Raped and impregnated by Canisius Jesuit priest 60 years ago, abuse survivor rebuilds her life, by Charlie Specht - Jan 14, 2019
https://www.wkbw.com/news/special-section/fall-from-grace/raped-and-impregnated-by-canisius-jesuit-priest-abuse-survivor-rebuilds-her-life
From “Fall from Grace” series, WKBW Buffalo - https://www.wkbw.com/news/special-section/fall-from-grace
BUFFALO, N.Y. (WKBW) — The woman still remembers the staircase leading to the Rev. Vincent P. Mooney’s office at Canisius High School.
She first climbed those stairs nearly 60 years ago when she was a young schoolgirl at the old Mount St. Joseph’s Academy.
“It was after my father’s death and I wasn’t handling it very well, and a nun at the school was sympathetic and she wanted to help me,” the woman said. “So she hooked me up with this Jesuit priest at Canisius High School.”
But Mooney was no ordinary priest. He was the Canisius president for most of the 1960s and 1970s and was a member of the well-known Jesuit religious order that runs Canisius high school and college.
His second-floor office where the 16-year-old poured her heart out doubled as a confessional, where after years of grooming, Fr. Mooney invited the young woman to confess her sins.
“He heard my confession, and as I got up from the kneeler and he came around from the other side, he attacked me,” she said. “He was over 6 feet tall, a large man, and I was only 5-foot-3 and completely shocked and not comprehending what was going on.”
Terrified, she says she escaped and burst down the stairs and into the parking lot, adjusting her skirt and blouse along the way.
“I felt him on top of me and I felt constricted and after everything was over, I just got up and I ran – I just ran,” she said. “I was catching a bus at the corner to go home, and I was just in agony, wondering, ‘Why? Why?’”
The woman is now 75, lives in Hamburg and asked that her name be withheld because her family does not know the details of her story. 7 Eyewitness News does not identify sex crime victims without their permission.
“I never told anyone,” she said. “You just didn’t discuss things like that.”
Pregnancy almost killed her
But the sexual assault was only the beginning of the woman’s nightmare.
Within a few months, she says she learned she was pregnant with Fr. Mooney’s child.
“The shame was immense,” she said, and she had to tell her mother.
But her mother never learned that Mooney was the father. Neither did Mooney, who died in 1981.
Although it was illegal in the late 1960s, she said her mother insisted she have an abortion.
“I hemorrhaged, I started bleeding out and it almost killed me,” she said. A doctor at Sister’s Hospital was able to save her life.
“That’s when I decided I wanted to live,” she said. “I wanted to fight back and make something of myself.”
She forged a path that can be uncommon for victims of such heinous crimes. She went on to build a 30-year career as a researcher at the University at Buffalo and Roswell Park Cancer Institute.

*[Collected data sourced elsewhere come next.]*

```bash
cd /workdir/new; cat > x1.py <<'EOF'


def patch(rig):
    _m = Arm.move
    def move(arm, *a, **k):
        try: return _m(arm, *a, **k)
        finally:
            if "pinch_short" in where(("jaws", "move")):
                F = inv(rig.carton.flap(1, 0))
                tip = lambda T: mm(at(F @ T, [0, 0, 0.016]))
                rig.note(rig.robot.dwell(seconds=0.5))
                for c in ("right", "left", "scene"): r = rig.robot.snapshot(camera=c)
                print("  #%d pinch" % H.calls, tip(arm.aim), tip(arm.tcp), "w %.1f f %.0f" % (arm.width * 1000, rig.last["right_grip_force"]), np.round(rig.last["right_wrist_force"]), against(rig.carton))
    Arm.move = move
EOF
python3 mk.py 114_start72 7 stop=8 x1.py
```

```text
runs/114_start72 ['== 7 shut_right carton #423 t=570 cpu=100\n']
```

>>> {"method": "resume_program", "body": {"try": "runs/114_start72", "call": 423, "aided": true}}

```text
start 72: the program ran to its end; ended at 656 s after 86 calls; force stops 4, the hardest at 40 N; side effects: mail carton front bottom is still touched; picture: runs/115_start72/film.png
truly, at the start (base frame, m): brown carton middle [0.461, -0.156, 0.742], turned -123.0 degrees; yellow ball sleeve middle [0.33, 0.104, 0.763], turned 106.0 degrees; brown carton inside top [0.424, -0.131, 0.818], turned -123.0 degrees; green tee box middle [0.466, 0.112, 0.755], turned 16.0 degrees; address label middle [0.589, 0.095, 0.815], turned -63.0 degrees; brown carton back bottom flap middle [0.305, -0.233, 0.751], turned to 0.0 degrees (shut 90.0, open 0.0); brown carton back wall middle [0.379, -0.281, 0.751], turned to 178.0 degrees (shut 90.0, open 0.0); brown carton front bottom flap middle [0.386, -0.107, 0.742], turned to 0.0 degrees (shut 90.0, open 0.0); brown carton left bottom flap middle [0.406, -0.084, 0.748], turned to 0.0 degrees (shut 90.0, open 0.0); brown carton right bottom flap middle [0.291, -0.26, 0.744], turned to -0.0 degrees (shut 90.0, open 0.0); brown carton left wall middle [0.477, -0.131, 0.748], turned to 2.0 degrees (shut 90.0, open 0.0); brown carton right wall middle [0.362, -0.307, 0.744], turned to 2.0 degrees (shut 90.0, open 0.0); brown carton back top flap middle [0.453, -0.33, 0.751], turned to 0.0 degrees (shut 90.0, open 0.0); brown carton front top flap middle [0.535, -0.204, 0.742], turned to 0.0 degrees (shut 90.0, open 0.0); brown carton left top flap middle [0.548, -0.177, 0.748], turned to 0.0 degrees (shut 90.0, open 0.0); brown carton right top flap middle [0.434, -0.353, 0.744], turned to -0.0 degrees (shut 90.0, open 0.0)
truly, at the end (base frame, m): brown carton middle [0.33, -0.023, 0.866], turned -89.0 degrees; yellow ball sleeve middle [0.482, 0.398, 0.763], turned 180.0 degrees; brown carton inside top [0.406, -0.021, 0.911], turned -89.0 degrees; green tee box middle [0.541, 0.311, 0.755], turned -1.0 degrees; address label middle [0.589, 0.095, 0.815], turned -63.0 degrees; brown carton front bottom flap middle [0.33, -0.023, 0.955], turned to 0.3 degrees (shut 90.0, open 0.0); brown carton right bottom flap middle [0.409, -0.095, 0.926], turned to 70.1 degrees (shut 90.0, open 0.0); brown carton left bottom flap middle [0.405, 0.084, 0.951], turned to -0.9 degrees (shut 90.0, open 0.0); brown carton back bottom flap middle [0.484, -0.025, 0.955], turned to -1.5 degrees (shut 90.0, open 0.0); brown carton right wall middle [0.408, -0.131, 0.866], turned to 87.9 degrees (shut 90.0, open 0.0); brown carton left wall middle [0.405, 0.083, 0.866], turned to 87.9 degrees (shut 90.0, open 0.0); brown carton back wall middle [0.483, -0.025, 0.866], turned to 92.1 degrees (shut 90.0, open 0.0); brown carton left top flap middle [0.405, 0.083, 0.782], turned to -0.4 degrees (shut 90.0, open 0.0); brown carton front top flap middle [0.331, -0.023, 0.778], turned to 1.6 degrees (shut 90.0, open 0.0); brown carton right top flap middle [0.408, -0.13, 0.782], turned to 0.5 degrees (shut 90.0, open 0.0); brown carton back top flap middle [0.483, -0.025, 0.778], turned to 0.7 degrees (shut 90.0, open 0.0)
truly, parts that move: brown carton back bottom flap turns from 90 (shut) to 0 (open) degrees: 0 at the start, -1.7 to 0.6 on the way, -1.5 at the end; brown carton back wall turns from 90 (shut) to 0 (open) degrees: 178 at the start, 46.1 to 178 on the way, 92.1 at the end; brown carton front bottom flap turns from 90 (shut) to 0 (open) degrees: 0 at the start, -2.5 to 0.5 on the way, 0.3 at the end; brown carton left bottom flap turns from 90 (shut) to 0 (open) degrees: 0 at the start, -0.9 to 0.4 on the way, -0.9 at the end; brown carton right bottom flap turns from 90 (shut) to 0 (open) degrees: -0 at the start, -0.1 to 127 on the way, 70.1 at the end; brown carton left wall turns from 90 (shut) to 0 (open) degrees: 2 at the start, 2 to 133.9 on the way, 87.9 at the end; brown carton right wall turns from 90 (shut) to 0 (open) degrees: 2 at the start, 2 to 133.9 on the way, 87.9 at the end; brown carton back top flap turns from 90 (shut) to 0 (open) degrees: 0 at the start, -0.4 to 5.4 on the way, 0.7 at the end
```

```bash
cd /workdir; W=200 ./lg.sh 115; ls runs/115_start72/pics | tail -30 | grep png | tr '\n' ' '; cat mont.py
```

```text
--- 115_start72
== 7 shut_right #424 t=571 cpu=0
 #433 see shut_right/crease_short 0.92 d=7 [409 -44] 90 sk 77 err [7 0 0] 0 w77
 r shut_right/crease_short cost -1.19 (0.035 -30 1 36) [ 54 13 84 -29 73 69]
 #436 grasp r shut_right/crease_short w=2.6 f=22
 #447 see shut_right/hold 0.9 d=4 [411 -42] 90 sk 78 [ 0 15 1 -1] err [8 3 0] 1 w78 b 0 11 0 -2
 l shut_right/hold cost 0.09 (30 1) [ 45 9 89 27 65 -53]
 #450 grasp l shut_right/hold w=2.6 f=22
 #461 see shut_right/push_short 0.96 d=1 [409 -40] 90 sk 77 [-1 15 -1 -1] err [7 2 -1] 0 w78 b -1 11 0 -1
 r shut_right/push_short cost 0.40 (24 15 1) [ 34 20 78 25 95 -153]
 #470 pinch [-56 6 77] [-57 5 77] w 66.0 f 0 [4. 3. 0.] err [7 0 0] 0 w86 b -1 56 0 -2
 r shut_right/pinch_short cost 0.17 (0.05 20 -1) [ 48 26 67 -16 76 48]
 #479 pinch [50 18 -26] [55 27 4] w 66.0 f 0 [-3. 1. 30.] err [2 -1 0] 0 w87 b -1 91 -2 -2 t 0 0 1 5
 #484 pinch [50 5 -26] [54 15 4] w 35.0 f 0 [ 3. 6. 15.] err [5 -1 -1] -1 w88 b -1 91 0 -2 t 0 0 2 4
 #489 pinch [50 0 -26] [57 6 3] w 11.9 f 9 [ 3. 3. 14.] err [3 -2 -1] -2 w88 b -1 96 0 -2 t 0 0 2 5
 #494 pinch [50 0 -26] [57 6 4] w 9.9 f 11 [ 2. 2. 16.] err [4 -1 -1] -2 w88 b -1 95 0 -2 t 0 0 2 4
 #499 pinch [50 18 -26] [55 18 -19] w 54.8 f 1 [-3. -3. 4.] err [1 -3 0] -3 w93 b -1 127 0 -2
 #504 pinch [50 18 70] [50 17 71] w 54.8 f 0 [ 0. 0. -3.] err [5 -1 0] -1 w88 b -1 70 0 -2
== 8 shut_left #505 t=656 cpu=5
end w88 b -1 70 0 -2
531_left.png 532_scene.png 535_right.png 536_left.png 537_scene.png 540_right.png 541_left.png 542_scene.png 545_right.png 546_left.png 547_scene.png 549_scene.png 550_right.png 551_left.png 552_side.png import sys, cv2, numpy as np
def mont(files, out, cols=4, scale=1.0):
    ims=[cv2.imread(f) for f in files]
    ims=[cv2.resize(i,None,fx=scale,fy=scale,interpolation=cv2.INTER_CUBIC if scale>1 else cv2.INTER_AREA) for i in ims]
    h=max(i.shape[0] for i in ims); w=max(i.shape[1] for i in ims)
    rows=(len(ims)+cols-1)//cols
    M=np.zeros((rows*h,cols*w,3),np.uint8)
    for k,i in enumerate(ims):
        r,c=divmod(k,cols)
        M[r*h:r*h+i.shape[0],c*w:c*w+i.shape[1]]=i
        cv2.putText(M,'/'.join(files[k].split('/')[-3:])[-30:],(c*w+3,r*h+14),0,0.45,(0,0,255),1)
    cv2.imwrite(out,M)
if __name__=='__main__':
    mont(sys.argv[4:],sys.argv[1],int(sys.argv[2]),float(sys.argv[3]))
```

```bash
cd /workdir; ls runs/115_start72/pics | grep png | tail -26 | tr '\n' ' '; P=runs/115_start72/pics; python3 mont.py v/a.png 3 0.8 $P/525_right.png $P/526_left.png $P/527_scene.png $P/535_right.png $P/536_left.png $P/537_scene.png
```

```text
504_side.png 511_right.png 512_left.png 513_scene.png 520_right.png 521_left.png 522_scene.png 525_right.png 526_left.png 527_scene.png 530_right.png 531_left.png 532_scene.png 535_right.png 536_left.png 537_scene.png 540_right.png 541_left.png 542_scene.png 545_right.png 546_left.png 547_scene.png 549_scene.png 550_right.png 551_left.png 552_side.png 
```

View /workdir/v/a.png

She has a son and three grandchildren, a spotless home, a gentle laugh and a perfect smile.
But the pain of those early days has never left the deep recesses of her mind. “It influences every aspect of your life,” she said. “You don’t trust a lot of people, especially men. You’re constantly reminded and you feel worthless, and its agony.”
She found a measure of healing by watching TV news this year, when investigative news stories revealed the decades-long cover-up of sexual abuse by priests in the Diocese of Buffalo.
“I was watching TV one night and they had on the news this story about the Catholic Church and the exposure of too many – way too many – priests,” she said. “I knew I was a victim but I didn’t realize how many victims were involved. It struck me that I could finally make a phone call, reach out and talk to someone concerning what happened to me way back when I was in my late teens and early twenties, and the abuse that I had endured.”
The woman contacted the Diocese of Buffalo, which passed her along to the Jesuit religious order. A lawyer for the Jesuits asked her to come to New York City to give a statement, but eventually agreed to a meeting in Buffalo.
Church representatives asked her to come to a meeting at – of all places – Canisius High School.
“When I got to the reception area, I saw the area where one of Fr. Mooney’s offices used to be,” she said.